Emeka Anokwuru
Father of Nigerian tourism, Chief Mike Amachree, has called on rich Nigerians and entrepreneurs to invest and develop tourist sites in rural areas. He said this would serve as an incentive to make Nigerians visit and explore the rural areas and also help grow the economy in rural areas.
Amachree made the call in his goodwill message to tourism professionals to mark the 2020 World Tourism Day, with the theme “Tourism and Rural Development.”
He congratulated all state governors and tourism professionals in the country on the auspicious day and also drew attention to the contributions of the tourism sector to the economic development of Nigeria.
Amachree, national president of the Centre for the Promotion of Peace, Tourism, Arts and Culture (CEPTAC), praised the efforts of five state governments, Rivers, Lagos, Kano, Plateau and Cross River, that had in the early 1990s brought Nigerian tourism into the limelight.
The doyen of Nigerian tourism advised governors that tourism establishment and promotion was entirely a private sector affair, emphasising that government should not operate tourist sites.
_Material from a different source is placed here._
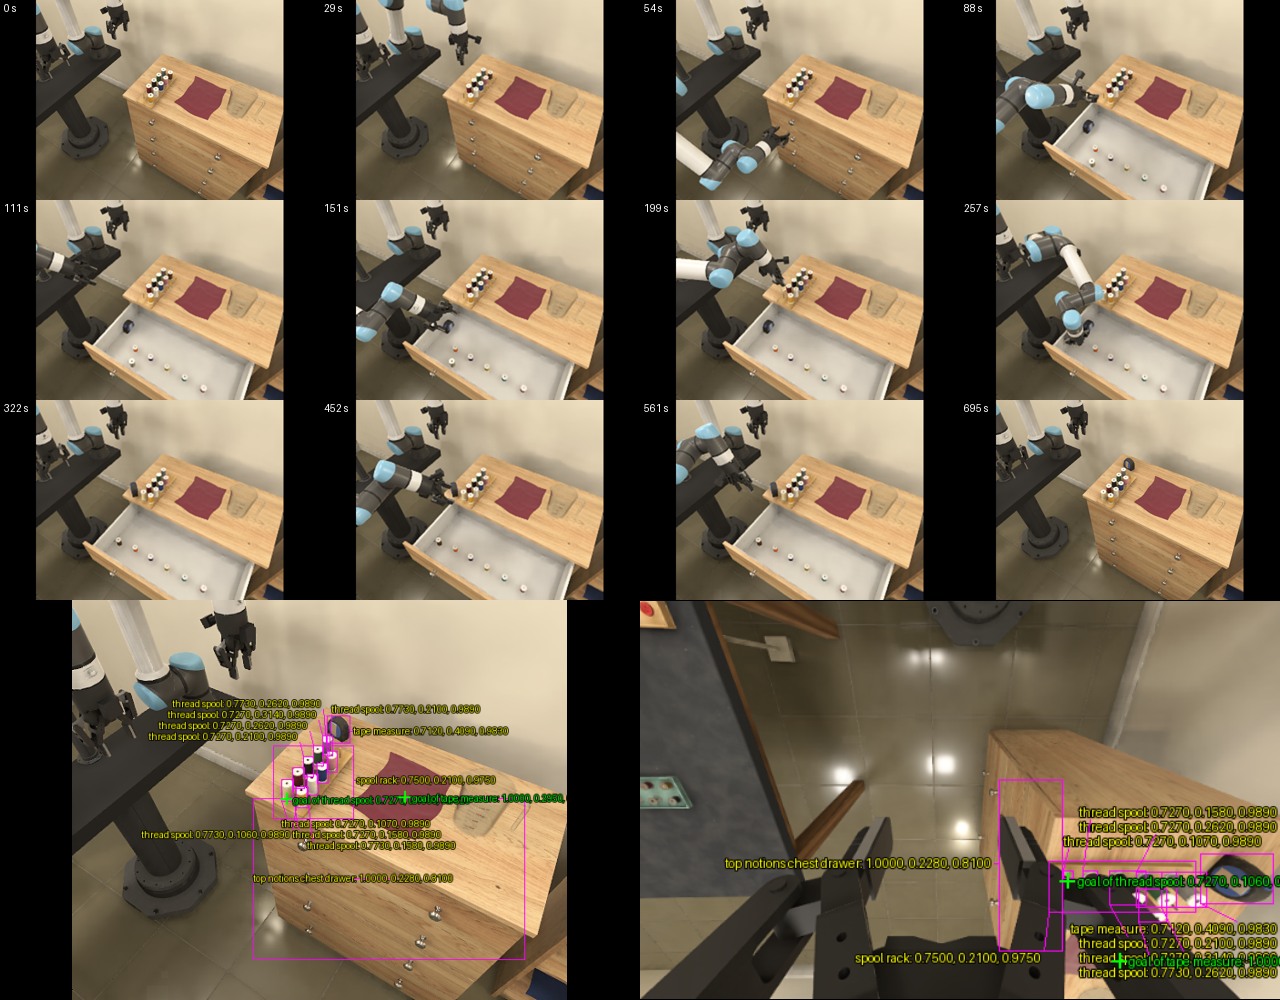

He said, where government comes was is in the provision of infrastructure, creating the enabling environment and financial support for the private sector to operate.
The CEPTAC president disclosed that his association was planning to tour the country to discuss with prominent traditional rulers whose stools were recognised before Nigeria’s independence on how to use a section of their palaces as tourist sites by displaying artworks, relics, and monuments and artifacts of their communities for tourists to view and appreciate as was done in the 1990s when the Association of Tourism Practitioners of Nigeria visited the palaces of King Jaja of Opobo, the Oba of Ikeja, the Emir of Kano, Gbong Gwom Jos, Obong of Calabar, and the Ataoja of Osogbo.
He also lamented that the COVID-19 pandemic had slow down the development of tourism in Nigeria.